Now go through the same process that we followed in the Concentric Squares micro drill. Starting each exercise with the knight on d5, move the knight to the squares e4, e5, e6, d6, c6, c5, and c4 in the minimal number of moves. For added challenge find all of the minimal paths, not just one. Now, just as before, expand the concentric square as shown in Figure 1 and repeat the process. Continue expanding the square until the knight is at the edge of the board.


Repeat this process every day for a week. As a refresher repeat it before tournaments and on a monthly basis. You can vary the exercise by changing the knight's starting square. Instead of d5, try c3, f3, b1, and g1, all natural squares for the knight.

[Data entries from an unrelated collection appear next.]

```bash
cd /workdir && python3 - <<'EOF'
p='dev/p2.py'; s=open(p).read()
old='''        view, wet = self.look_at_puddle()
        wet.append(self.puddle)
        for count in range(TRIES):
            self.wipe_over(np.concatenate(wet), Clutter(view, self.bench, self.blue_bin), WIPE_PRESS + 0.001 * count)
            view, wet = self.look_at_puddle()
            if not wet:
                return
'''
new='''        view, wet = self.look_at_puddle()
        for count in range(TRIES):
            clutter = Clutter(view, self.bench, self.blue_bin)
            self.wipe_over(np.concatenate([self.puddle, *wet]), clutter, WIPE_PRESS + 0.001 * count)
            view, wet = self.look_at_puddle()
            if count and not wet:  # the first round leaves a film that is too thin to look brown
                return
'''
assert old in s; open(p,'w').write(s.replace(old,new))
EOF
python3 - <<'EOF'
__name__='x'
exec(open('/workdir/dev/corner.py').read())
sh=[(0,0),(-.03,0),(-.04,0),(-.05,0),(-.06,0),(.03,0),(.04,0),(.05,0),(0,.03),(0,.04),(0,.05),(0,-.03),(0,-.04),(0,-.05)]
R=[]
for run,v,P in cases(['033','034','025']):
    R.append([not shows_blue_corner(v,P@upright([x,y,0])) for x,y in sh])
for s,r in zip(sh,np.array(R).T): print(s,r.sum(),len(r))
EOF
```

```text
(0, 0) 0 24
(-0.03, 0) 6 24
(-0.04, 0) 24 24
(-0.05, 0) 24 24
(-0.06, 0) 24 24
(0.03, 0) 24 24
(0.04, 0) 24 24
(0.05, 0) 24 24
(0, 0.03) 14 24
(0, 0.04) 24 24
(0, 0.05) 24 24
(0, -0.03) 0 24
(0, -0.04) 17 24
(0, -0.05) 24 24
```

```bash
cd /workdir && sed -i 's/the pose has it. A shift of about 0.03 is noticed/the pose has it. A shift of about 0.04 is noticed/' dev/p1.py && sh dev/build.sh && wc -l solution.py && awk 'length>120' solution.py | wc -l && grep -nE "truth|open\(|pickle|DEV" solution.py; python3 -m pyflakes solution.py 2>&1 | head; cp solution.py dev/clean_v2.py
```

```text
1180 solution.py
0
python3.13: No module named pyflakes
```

Some players may object that these micro drills are so trivial that they are unnecessary. The fact that they are trivial, however, does not mean that they are not useful. Remember that soccer players practice penalty kicks and basketball players practice slam-dunks even though these tasks are trivial. Professional athletes perform these micro drills over and over again so that they can perform at a high level in adverse situations.


Even very strong players sometimes make simple Chess Vision mistakes. For example, Joel Benjamin missed a mate in one against Boris Gulko at the 2000 US Championships. The purpose of these exercises is to automate the knowledge that you already have so that you unconsciously see simple combinations without having to exert any effort. The time and energy that you save can then be spent on calculating more complicated combinations.


Work through these micro drills for 4 weeks and you will notice a significant improvement in your ability to recognize the most common combinations and calculation in knight moves.